Skeptics in the Castle is a free monthly event brought to you by the Cork Skeptics

Join Keir Liddle from the Edinburgh Skeptics for….

The Nocebo Effect

NOTE: We will be chatting to Keir through Skype

Most skeptics are familiar with the placebo effect. Where an inert substance appears to cause an improvement in a patients symptoms (or at least makes them believe things are getting better). But we may be less aware of its collary the nocebo effect.

In medicine, a nocebo reaction or response refers to harmful, unpleasant, or undesirable effects a subject manifests after receiving an inert dummy drug or placebo.

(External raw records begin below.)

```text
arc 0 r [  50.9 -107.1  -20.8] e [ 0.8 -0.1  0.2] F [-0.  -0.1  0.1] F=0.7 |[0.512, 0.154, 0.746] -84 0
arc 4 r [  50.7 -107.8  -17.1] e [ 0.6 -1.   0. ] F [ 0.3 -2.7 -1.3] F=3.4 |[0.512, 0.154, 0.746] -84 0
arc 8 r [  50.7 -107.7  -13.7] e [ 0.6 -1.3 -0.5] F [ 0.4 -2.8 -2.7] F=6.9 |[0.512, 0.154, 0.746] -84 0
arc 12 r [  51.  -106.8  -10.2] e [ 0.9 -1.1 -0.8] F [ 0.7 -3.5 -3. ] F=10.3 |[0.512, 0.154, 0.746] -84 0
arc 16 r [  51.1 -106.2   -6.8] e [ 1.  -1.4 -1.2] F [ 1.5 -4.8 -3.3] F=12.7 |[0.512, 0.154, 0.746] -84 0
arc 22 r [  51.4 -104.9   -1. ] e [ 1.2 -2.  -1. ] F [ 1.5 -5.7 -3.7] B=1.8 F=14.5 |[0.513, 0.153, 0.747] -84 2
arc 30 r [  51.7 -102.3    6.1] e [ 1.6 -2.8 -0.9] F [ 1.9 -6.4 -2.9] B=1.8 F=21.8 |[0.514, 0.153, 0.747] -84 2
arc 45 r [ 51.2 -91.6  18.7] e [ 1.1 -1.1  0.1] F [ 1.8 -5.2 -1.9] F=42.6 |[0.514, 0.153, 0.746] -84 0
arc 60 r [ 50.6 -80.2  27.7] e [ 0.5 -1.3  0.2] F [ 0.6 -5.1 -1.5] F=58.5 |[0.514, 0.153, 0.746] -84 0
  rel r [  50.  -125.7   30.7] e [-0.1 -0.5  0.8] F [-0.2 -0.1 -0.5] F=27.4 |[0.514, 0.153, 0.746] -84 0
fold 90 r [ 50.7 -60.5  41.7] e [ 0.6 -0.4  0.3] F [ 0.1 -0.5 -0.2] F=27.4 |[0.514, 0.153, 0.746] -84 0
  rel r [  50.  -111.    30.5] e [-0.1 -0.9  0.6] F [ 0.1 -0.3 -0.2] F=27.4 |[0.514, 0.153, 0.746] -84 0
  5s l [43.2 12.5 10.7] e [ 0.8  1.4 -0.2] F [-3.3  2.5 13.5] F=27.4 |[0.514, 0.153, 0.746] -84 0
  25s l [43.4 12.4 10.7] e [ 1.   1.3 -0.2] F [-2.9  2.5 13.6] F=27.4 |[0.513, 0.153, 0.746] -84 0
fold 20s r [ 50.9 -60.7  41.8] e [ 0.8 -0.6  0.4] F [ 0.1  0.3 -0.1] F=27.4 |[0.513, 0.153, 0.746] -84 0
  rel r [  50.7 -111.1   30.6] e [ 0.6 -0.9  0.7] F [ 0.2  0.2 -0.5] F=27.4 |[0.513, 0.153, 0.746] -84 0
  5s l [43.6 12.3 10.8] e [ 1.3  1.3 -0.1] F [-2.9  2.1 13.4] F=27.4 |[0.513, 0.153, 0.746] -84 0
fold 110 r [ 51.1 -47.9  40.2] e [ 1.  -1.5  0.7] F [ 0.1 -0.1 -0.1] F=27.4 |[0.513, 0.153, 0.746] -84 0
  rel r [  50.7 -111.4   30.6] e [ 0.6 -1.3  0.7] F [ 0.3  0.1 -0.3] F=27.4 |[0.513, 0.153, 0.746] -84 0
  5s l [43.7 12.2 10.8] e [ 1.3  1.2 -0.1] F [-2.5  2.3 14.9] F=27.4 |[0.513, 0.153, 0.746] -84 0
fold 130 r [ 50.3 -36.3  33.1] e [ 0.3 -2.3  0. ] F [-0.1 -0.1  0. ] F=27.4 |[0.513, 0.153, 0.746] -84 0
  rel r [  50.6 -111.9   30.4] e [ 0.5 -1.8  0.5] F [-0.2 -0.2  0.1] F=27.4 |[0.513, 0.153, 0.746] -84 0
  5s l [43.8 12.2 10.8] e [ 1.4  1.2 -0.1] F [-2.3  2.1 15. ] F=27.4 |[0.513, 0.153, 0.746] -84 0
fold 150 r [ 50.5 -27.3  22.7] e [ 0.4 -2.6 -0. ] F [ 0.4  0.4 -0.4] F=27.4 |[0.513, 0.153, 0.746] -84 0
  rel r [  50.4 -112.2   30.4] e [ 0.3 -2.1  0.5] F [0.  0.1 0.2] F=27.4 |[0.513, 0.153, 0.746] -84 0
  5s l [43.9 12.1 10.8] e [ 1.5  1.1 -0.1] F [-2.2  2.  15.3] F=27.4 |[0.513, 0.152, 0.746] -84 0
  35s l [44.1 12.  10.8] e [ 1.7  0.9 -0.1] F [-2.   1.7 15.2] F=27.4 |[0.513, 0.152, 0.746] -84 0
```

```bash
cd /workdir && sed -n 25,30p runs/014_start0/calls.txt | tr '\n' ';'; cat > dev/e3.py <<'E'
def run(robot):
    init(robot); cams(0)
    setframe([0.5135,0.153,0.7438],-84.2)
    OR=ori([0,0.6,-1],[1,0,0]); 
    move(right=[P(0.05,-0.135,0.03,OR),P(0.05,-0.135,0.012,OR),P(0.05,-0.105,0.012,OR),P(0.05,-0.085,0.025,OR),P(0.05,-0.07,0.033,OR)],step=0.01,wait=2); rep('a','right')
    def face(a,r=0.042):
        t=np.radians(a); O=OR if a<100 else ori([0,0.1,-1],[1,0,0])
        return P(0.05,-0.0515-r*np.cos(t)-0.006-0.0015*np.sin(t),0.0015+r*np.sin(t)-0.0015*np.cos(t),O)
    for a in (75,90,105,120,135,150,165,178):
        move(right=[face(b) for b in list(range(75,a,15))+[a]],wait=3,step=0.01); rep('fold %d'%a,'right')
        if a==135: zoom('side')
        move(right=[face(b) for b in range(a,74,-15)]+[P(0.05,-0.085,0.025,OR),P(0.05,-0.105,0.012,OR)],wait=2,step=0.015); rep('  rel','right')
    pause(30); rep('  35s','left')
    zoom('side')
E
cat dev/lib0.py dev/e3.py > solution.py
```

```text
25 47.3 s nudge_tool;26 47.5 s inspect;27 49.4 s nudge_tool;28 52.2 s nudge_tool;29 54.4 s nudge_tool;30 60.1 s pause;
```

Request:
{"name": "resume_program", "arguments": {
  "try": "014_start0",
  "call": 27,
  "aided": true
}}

Nocebo responses are not chemically generated and are due only to the subject’s pessimistic belief and expectation that the inert drug will produce negative consequences. In these cases, there is no “real” drug involved, but the actual negative consequences of the administration of the inert drug, which may be physiological, behavioural, emotional, and/or cognitive, are nonetheless real.

In this talk placebo and nocebo are explained and pitted against each other. Are they both real? How can we study nocebo effects? and what implications do nocebos have for modern clinical practice?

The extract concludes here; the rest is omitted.